Saturday, April 25, 2020

The day after Friday

Since I missed my usual Friday Covid-landmark blog, I thought I'd do a second blog. I think my streak of Friday blogs go all the way back to our self-isolation in February, so it is a shame to have broken it.

What has this seven day period brought? The world's daily increase in the numbers of cases and deaths seem to have stabilised, but it isn't dropping. It is rather incredible and it would be interesting to know how this is possible. The majority of the affected world being locked down shouldn't really allow it to keep going with 90,000 cases a day. With almost all social and commercial interactions suppressed, there shouldn't be a way for cases to sustain what is essentially the same rate as before the lock down, but yet there are very few countries on the path to elimination, and fortunately New Zealand, Australia and South Korea are all pretty close to it.

There are some articles recognising the patchwork inconsistent strategy of Australia, which looked messy at first, has reigned in the outbreak while preserving normality by a degree. Doing a "black and white" analysis, they might have stumbled on a better degree of social distancing than the strict lock-down in New Zealand.

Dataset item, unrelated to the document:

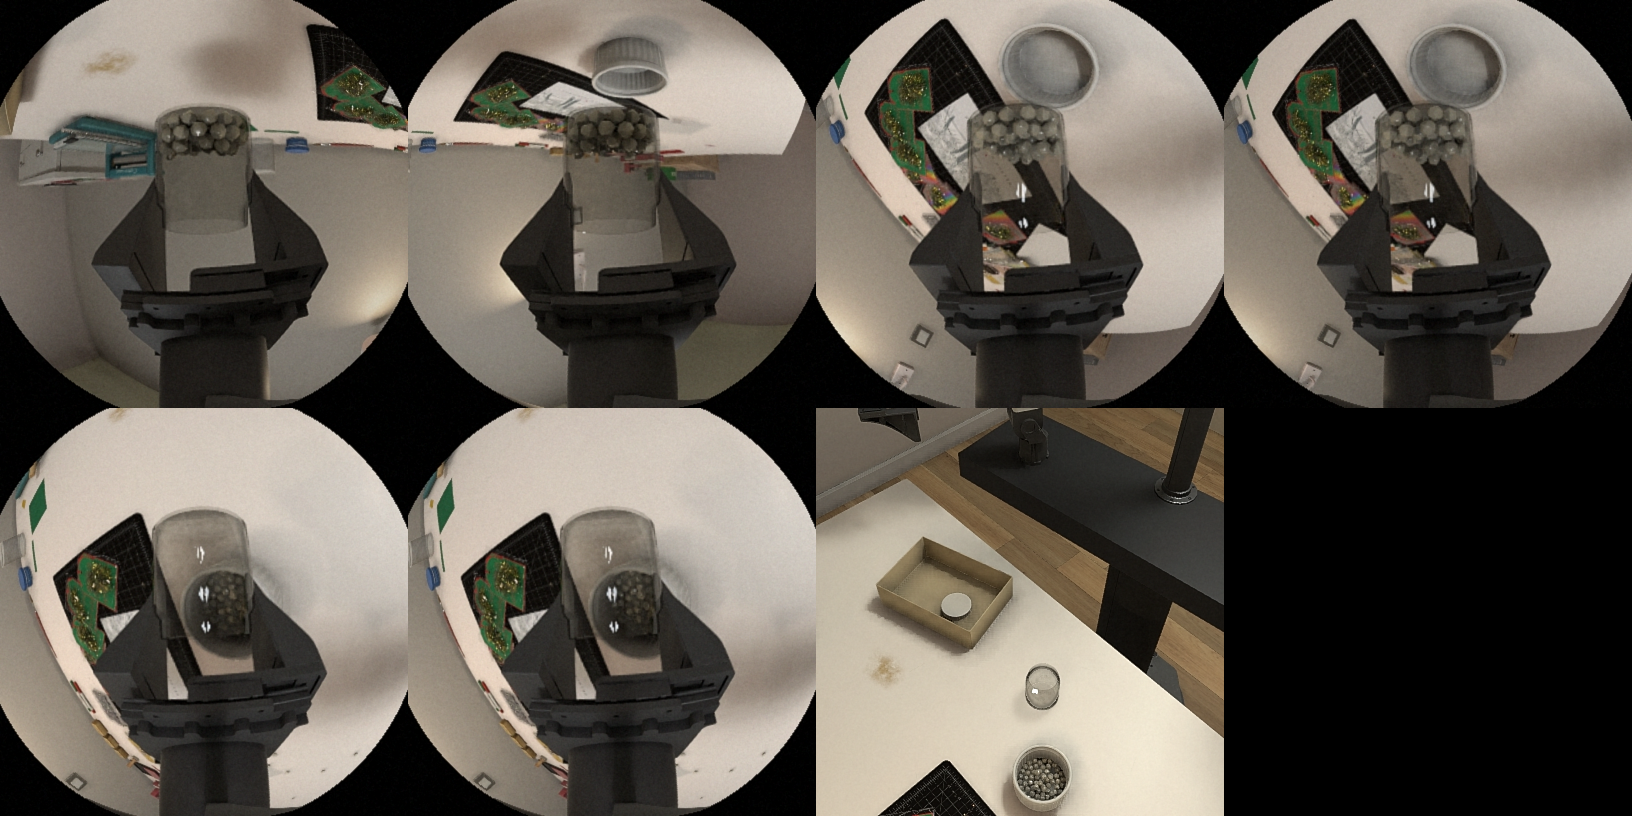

That is not to say the foolish pundits criticising the New Zealand approach have any merit to say that we have been too heavy-handed. When we went into lock-down, there were few successful suppressions of the outbreak to reference and it is a good thing that different countries try different things, even if there might be some failures. But there is room for individual characteristics in each experiment. Covid-19 might spread in any weather, but warmer, drier, more outdoors-inclined countries may have a greater advantage. There is every chance that the Australian strategy might have failed in New Zealand as the cooler, moister climate would keep people indoors earlier and windows shut. Australia might end with lower cases per capita and deaths per capita, but then our deaths are blighted by the failure in Rosewood Resthome, which makes up over half of our fatalities.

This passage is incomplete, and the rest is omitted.